In more detail than I had for Pericles, I repeated the story of the Scythian who wasn’t a Scythian and the bow in the barracks. “So I went straight to the bowyer, a man you won’t have heard of called Brasidas.”
“I certainly have. He made my bow.”
That stopped me in total amazement.
“Say that again?”
“He made my bow.” She paused. “Your mouth is hanging open like some dead fish. I realize there’s a close match in personality, but you really shouldn’t advertise it.”
“Show me your bow,” I ordered.
“Not until you tell me why.”
“I’ll tell you that after I’ve seen your bow.”
“Wait,” she said in a frosty tone.

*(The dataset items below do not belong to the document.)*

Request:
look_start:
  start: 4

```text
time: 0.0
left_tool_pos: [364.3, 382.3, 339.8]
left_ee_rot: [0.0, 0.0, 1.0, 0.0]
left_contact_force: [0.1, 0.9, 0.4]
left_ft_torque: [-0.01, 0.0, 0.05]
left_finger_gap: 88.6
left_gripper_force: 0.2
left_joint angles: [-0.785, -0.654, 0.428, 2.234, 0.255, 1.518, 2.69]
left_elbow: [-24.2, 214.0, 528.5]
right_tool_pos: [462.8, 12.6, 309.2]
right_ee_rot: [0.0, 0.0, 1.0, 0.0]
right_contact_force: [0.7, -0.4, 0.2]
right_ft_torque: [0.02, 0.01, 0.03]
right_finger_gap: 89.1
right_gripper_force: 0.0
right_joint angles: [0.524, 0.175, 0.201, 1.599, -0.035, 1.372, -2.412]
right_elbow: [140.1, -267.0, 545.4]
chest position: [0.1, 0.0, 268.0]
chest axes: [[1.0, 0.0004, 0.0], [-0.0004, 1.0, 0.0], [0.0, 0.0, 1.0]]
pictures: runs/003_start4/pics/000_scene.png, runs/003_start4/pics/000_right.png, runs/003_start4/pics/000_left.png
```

Diotima rummaged through a small storeroom next to the room we were in. She started pulling out things and leaving them in the corridor. Pretty soon there was enough junk piled up to fill a small house. I looked at the pile in some interest. There were several balls, a couple of old writing slates, children’s wooden toys, well used, a doll, a box of material of some sort, rolls of wool, countless scrolls.
“It seems to be missing.” She picked up two more boxes and suddenly stopped. “Oh, of course!” She dropped the boxes, which scattered more scrolls, and went to a cupboard where she removed two dresses to reveal a bow.
I inspected it closely, to give the impression I knew what I was doing. It certainly resembled the other bows I knew Brasidas had made.
I repeated the bowyer’s description, trying to sound as professional as possible. “Hunting weapon. Accurate over long distance but slow rate of fire. It should be hard to pull, how do you manage it?”
“Brasidas altered the material slightly so it isn’t so stiff. See here? The bow is thinner at the curve and the reinforcing is wider. But the length is the same as a man’s bow. I lose some power but it’s still accurate. I see you know something about weapons.”
“What’s a nice girl like you doing with a weapon like this?”
“I’m a priestess of Artemis, remember? What is the favorite weapon of the Goddess?”
The bow, of course. Artemis is always drawn hunting with a bow. “Can you use this thing?”
“Oh, I’m fairly good, but I’m out of practice,” she said, in the sort of tone which in a man would mean, “I can put out your eyeball at a hundred paces; you pick the eye.”
“Can all the priestesses do this? Why haven’t I heard of mobs of deadly women?”
She looked embarrassed. “The priestesses are all supposed to be the daughters of citizens. Ephialtes was my father, of course, but not of his wife, so I was excluded. I wanted to be a priestess more than anything else in the world. I begged him to help me. Father wouldn’t allow it at first, but in the end he relented. I think he was hoping I’d get it out of my system. He used his influence to have me appointed a trainee. The older women who run the temple were not entirely pleased because of who my mother is. They resented Ephialtes forcing me upon them. So I thought if I could do the things Artemis did then the older women would look on me more kindly. There’s a ceremony we hold once a year, when one of the women shoots an arrow at a deer. I was the chosen one last year.